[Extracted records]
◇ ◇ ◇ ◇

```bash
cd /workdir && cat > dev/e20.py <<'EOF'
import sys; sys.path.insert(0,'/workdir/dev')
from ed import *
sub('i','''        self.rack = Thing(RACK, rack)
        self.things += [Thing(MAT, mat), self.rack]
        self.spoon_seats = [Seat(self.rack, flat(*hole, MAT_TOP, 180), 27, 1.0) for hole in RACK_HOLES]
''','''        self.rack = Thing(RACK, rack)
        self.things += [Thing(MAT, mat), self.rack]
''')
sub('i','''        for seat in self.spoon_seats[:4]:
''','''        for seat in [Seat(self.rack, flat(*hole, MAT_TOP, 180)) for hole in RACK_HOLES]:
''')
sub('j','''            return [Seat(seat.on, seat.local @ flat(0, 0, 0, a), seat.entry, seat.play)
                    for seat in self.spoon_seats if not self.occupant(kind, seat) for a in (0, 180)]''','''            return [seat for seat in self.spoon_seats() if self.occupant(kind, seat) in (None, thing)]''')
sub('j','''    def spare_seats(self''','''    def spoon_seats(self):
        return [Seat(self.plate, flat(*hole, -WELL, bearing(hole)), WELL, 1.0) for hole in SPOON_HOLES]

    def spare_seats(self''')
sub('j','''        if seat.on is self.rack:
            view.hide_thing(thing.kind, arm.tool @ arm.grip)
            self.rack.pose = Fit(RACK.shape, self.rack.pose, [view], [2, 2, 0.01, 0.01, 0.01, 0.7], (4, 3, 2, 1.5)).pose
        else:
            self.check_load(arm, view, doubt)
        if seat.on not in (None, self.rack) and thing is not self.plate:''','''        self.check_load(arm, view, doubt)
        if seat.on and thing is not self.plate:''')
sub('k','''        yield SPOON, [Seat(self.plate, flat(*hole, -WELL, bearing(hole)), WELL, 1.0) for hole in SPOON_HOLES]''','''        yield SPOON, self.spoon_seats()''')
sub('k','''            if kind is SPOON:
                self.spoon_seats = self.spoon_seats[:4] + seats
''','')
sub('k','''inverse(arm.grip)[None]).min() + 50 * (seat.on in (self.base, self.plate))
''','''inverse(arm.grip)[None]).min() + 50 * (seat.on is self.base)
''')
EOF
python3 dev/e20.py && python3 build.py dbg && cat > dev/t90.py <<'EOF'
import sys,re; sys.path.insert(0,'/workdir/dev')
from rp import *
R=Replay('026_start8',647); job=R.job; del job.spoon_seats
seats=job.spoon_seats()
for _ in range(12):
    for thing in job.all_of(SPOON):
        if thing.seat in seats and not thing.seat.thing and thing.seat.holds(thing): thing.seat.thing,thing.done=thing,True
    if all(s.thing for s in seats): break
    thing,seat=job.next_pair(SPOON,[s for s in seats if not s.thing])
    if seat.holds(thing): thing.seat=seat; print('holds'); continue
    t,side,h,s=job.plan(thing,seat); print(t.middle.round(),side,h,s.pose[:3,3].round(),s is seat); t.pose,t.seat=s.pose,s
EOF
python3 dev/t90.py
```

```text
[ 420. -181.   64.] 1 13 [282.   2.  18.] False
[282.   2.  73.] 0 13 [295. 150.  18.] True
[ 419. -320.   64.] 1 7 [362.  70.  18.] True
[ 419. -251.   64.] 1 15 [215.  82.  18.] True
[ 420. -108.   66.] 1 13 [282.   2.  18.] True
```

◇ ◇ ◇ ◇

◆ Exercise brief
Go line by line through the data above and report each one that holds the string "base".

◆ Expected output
sub('k','''inverse(arm.grip)[None]).min() + 50 * (seat.on in (self.base, self.plate))
''','''inverse(arm.grip)[None]).min() + 50 * (seat.on is self.base)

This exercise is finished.